Preflighting a QTJ Installation

Given the hassle of setting up your own box with a custom QuickTime installation, the idea of having to walk your Windows users through such a process is probably unappealing. Installing the various QuickTime .dlls and such by yourself is not an alternative, because you promised not to redistribute QuickTime when you clicked “agree” on that license.

Tip

You know the license I mean—it’s the one you didn’t read! That’s OK, I didn’t read it either.

Fortunately, QuickTime 6 offers a “preflighting” feature that allows you to create an XML file that describes what QuickTime features you need, open the file with QuickTime, and have QuickTime download and install your features if they’re absent.

How do I do that?

In your favorite text editor, create an XML file, as seen in Example 1-2.

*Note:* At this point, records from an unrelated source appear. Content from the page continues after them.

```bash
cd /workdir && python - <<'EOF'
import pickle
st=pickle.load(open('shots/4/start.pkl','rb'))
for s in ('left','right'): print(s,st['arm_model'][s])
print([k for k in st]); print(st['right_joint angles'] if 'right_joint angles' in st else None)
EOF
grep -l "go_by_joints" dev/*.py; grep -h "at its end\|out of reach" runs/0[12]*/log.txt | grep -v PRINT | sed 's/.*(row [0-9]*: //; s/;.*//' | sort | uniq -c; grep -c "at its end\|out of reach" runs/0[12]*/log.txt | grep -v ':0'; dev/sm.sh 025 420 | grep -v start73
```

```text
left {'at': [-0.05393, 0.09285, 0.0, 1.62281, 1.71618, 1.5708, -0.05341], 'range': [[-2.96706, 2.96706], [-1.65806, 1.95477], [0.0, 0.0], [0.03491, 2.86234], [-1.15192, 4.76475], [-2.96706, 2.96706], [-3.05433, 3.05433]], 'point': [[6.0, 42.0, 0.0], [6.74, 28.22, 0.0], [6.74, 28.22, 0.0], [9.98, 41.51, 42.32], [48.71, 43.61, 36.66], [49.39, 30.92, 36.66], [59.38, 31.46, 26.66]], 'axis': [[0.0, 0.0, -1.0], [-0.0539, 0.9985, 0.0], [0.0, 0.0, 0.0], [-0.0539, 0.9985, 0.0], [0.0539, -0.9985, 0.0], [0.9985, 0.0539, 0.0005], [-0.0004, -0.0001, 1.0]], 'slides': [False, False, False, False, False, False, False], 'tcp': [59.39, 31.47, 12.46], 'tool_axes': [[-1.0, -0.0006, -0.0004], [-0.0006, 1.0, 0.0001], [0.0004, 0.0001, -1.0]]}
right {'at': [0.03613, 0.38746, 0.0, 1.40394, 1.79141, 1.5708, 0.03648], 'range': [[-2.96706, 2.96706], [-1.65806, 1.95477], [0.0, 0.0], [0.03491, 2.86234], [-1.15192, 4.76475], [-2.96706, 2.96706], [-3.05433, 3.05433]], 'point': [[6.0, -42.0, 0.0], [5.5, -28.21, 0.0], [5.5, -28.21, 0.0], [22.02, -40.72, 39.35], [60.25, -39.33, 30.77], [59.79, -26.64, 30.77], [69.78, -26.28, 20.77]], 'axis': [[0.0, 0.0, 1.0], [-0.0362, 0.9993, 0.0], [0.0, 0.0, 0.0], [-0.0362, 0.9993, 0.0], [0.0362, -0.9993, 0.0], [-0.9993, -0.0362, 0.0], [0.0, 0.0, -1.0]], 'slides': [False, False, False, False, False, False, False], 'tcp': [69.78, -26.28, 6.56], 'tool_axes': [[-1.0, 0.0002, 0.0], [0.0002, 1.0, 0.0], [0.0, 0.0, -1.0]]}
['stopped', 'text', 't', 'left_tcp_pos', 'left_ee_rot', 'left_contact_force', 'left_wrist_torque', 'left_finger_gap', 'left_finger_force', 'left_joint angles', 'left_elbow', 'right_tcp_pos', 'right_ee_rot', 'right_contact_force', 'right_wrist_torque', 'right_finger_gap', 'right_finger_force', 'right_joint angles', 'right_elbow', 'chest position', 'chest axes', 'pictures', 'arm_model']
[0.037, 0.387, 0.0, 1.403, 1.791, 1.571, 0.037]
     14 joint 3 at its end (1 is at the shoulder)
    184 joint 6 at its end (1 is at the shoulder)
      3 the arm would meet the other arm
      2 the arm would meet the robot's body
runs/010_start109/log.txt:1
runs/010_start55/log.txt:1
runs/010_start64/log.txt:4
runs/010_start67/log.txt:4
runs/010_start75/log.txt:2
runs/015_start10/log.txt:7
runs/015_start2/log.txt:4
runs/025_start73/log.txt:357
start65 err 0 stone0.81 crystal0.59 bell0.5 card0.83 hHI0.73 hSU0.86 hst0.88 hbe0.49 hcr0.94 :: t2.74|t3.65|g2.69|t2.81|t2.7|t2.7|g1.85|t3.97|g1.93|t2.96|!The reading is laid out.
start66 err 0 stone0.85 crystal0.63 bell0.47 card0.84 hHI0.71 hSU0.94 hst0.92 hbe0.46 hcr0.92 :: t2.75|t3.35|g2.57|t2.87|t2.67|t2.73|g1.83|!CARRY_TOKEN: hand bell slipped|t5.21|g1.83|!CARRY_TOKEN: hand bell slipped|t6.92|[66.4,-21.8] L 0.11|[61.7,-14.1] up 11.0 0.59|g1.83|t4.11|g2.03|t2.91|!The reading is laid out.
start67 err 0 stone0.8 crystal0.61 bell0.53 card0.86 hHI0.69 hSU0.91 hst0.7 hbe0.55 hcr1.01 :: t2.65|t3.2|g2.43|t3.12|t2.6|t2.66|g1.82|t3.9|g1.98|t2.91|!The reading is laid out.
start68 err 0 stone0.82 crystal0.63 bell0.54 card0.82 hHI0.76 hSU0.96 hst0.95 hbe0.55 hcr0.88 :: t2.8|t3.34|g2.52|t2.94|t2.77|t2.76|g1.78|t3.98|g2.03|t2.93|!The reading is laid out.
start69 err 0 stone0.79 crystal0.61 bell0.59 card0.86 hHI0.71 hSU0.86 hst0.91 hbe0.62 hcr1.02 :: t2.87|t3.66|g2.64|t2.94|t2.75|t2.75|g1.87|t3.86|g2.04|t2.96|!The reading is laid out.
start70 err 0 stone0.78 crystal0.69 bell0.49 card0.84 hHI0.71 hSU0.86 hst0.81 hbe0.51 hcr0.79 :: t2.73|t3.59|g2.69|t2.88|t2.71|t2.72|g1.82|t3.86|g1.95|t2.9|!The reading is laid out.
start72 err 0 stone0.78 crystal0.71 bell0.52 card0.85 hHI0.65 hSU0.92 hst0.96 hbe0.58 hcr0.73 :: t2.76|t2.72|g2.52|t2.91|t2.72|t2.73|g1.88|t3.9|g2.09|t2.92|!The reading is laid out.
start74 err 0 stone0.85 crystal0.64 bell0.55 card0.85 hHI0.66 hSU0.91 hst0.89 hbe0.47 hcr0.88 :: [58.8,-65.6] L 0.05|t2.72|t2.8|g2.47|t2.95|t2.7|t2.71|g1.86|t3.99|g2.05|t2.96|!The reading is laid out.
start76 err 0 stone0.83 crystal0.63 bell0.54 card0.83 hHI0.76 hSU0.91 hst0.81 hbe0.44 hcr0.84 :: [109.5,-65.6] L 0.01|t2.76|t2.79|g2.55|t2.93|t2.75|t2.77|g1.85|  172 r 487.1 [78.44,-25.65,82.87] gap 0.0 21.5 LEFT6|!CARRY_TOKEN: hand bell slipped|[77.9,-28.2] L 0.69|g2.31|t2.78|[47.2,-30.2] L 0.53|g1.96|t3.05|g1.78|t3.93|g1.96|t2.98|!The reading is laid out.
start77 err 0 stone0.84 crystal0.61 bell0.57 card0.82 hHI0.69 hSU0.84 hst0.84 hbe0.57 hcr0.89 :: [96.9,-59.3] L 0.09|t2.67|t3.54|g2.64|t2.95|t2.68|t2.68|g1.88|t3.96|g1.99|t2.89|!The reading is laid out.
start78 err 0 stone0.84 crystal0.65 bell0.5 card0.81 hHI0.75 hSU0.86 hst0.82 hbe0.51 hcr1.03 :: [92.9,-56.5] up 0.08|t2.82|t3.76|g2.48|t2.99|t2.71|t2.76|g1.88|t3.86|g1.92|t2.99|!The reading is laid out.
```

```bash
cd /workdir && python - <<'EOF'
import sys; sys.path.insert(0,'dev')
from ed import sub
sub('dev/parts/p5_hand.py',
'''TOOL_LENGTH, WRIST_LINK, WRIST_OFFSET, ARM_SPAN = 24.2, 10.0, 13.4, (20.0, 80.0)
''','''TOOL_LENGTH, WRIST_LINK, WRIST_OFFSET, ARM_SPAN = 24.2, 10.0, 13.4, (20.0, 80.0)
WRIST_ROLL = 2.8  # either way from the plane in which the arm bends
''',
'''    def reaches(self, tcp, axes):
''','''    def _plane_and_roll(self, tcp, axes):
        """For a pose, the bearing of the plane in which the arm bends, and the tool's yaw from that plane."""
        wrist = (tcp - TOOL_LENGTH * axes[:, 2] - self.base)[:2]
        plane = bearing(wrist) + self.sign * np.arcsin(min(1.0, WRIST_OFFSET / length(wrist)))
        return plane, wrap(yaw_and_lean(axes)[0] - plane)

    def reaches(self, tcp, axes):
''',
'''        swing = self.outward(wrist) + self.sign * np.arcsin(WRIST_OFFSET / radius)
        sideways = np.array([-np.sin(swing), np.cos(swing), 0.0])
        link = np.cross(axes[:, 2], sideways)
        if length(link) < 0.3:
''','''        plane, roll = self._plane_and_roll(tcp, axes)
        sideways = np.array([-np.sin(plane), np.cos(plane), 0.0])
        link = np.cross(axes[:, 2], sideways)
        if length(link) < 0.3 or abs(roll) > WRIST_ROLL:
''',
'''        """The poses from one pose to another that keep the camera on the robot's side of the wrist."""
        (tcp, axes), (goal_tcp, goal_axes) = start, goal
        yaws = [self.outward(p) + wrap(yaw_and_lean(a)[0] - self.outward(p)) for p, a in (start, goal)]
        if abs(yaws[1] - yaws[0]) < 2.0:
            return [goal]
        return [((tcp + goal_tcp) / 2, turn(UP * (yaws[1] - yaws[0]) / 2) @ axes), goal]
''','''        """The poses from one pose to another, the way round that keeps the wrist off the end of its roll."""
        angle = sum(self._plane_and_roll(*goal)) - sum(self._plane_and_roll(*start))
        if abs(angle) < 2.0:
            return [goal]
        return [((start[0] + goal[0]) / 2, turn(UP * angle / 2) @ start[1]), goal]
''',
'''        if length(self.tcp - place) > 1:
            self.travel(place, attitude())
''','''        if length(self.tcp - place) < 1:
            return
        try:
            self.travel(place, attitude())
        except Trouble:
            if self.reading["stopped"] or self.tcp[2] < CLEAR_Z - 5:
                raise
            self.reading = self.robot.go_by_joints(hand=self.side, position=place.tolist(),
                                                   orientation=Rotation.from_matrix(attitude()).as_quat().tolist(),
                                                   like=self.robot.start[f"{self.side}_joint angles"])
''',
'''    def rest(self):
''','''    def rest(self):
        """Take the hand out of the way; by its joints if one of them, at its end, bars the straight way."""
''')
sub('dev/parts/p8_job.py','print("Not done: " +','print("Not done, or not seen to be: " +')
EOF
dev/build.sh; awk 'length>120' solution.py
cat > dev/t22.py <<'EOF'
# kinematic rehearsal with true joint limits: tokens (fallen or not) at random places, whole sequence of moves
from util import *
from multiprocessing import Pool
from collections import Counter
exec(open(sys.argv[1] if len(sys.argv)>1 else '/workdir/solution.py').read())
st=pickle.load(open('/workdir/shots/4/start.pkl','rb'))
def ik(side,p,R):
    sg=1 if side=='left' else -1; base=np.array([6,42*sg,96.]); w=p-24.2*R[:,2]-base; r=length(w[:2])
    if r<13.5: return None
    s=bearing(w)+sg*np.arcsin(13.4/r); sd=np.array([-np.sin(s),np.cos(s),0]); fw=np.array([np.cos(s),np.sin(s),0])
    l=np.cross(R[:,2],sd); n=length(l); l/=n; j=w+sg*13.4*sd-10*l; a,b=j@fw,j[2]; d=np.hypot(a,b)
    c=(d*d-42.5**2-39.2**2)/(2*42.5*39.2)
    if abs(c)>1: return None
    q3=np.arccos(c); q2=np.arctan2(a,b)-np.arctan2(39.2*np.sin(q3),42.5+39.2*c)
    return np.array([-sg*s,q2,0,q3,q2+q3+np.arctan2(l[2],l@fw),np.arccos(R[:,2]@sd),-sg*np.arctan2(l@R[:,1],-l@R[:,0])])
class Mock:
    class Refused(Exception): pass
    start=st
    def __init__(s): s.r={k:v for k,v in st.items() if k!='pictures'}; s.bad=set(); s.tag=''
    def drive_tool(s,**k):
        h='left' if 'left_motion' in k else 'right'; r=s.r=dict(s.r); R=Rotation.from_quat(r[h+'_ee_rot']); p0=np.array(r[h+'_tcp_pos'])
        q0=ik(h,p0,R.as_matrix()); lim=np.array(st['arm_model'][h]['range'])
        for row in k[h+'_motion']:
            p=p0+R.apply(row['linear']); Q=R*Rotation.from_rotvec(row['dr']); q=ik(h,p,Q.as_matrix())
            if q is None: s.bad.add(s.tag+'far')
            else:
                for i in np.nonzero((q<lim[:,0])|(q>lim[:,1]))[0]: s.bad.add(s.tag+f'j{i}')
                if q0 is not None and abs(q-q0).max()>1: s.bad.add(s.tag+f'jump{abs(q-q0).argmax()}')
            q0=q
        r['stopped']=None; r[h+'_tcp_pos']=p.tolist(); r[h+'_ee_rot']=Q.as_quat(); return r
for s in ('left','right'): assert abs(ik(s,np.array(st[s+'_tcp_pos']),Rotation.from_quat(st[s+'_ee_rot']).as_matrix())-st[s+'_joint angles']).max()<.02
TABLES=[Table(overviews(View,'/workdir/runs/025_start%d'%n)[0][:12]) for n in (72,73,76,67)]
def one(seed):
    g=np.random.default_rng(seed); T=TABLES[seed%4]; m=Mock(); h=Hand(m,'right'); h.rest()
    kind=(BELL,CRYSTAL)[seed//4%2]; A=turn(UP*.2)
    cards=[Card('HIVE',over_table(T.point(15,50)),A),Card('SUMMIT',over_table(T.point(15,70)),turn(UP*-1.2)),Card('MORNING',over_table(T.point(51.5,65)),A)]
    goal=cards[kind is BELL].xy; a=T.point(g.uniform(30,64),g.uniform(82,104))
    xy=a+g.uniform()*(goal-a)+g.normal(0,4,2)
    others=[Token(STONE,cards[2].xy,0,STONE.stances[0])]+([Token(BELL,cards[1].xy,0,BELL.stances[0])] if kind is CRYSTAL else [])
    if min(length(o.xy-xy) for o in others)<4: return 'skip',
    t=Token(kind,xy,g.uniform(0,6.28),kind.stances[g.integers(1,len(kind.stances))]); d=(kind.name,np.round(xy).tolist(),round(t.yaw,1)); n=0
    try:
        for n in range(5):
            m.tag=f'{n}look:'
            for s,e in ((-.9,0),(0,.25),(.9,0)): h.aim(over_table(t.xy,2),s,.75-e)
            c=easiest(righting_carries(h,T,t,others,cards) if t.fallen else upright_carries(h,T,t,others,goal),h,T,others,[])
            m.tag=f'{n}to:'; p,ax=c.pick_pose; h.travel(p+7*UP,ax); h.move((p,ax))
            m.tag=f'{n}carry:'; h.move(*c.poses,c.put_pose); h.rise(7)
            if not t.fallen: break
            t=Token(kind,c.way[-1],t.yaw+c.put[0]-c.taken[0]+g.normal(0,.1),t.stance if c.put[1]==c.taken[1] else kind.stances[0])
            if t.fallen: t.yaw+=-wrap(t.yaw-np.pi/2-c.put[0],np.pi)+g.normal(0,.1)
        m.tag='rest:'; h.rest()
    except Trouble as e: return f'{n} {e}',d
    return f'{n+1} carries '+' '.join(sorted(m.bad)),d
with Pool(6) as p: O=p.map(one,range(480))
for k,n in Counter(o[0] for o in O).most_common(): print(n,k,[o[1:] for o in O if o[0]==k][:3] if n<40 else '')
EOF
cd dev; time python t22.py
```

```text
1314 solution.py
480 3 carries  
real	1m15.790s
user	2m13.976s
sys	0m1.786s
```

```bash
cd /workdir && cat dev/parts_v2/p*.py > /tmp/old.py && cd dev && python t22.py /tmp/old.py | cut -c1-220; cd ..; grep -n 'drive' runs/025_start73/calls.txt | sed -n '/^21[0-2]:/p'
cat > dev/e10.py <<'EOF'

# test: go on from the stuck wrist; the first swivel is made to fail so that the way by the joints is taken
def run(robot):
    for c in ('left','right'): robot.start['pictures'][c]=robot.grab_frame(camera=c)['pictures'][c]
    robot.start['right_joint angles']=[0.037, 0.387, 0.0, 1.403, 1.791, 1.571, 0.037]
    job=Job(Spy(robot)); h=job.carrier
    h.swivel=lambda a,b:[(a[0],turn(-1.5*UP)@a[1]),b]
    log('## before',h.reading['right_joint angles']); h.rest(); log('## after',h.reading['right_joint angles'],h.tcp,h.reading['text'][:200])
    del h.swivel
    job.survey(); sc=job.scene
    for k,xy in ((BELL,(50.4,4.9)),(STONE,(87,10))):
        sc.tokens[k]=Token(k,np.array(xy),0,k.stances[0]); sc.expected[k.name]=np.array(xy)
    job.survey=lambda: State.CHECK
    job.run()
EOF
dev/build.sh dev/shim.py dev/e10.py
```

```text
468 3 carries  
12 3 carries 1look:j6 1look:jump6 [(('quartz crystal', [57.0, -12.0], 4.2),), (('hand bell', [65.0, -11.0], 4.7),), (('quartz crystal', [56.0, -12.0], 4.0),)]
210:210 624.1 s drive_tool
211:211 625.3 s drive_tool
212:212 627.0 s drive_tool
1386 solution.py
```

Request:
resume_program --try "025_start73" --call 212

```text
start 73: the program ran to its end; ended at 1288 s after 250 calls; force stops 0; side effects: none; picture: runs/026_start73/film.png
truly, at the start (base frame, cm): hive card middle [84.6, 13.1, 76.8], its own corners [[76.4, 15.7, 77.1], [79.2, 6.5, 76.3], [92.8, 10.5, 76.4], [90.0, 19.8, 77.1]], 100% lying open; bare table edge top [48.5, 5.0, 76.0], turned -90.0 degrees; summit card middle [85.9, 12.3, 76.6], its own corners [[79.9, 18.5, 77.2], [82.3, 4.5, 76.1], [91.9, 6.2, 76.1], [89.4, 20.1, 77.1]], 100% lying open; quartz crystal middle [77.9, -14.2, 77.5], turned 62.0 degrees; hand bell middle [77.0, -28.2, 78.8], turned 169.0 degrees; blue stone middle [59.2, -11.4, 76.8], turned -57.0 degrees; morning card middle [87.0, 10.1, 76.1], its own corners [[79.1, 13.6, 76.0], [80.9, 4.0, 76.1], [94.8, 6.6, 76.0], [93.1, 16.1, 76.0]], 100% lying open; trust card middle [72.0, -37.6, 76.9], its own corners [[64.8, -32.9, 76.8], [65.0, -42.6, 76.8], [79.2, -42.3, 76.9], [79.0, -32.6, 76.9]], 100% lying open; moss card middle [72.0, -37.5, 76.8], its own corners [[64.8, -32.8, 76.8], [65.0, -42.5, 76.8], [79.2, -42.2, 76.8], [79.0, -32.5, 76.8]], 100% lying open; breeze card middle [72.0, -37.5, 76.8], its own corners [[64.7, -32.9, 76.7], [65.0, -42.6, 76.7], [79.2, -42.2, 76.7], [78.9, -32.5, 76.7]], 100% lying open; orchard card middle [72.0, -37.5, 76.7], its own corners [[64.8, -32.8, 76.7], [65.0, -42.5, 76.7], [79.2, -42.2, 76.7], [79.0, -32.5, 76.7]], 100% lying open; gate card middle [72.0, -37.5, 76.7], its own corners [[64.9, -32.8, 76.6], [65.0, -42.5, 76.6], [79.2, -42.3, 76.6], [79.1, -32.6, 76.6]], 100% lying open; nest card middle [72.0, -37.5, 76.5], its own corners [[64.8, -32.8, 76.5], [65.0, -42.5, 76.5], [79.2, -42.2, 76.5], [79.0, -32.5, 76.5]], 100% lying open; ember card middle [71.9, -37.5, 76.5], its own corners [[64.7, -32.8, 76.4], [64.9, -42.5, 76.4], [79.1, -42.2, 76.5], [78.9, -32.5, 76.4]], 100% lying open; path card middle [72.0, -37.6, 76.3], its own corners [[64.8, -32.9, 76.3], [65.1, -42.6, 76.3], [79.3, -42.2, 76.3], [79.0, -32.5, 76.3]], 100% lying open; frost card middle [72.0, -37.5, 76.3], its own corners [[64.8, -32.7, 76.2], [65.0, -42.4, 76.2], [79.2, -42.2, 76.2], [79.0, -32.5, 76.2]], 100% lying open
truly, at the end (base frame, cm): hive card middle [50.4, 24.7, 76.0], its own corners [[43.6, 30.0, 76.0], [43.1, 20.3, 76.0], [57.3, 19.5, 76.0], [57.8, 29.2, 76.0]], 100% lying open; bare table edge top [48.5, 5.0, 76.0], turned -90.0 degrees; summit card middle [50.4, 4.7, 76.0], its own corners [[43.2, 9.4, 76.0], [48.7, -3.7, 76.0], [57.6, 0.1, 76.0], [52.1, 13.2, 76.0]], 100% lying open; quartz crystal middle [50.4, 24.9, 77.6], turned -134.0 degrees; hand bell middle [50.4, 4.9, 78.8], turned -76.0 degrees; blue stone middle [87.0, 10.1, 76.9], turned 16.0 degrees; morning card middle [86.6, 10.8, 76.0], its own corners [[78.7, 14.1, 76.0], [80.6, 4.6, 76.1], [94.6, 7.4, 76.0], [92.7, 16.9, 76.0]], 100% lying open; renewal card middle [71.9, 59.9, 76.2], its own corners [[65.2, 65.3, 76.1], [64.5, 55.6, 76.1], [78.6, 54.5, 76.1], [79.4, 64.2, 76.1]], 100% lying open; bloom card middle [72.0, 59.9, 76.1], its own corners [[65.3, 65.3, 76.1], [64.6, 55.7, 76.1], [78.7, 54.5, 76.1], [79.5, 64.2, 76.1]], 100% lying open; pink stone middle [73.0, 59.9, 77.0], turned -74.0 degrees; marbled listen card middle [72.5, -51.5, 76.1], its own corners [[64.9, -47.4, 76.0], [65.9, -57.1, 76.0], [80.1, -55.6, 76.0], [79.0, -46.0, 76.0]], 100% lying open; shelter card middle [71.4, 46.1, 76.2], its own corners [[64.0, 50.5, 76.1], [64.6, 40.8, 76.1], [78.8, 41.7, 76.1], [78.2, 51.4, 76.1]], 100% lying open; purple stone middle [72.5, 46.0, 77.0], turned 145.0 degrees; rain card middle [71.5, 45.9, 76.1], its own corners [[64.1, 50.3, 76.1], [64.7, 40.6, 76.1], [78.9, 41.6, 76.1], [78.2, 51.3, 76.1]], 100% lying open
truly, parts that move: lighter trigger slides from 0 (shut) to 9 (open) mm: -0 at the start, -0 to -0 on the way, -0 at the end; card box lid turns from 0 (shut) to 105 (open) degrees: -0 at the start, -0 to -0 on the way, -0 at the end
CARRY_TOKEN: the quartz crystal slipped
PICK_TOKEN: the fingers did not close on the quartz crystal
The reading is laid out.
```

Example 1-2. Preflighting to install QTJ

<?xml version="1.0"?>
<?quicktime type="application/x-qtpreflight"?>
<qtpreflight>
  <component type="null" subtype="qtj "/>
</qtpreflight>

Save this file with a .mov extension to associate it with QuickTime.

Have QuickTime open this file in whatever means is appropriate for your application—embed it in a web page, have an installer script open it with QuickTimePlayer.exe, etc. When you do, QuickTime will check to see if QuickTime for Java has been installed; if QTJ hasn’t been installed, this will give the user a chance to download and install it, as seen in Figure 1-5.

Installing QuickTime for Java via preflighting

Figure 1-5. Installing QuickTime for Java via preflighting

What just happened?

The XML file specifies a list of QuickTime components that the application knows it needs to run. These components are classified in a type/subtype scheme. For example, to test for MPEG-4 support, you’d use type "imdc" (short for image decompressor) and subtype "mp4v“. QuickTime for Java is something of a special case, so it gets type "null" and subtype "qtj“. The trailing space on the subtype is really important, because all types and subtypes must be exactly four characters long.

Note

Chapter 4 has much more information about components and the FOUR_CHAR_CODES that identify them.

If any of the specified components are found to be absent, QuickTime brings up a dialog and offers the user a chance to download and install them on the spot.

Tip

Because the XML file is pretending to be a movie, QuickTime Player will open it up with a typical movie window, which will hang around whether or not the install is approved and succeeds. Apple recommends embedding the preflight movie in an HTML page and using the width and height parameters of the <embed> tag to give it an unobtrusive size of 2 pixels by 2 pixels, so the user probably won’t even see it.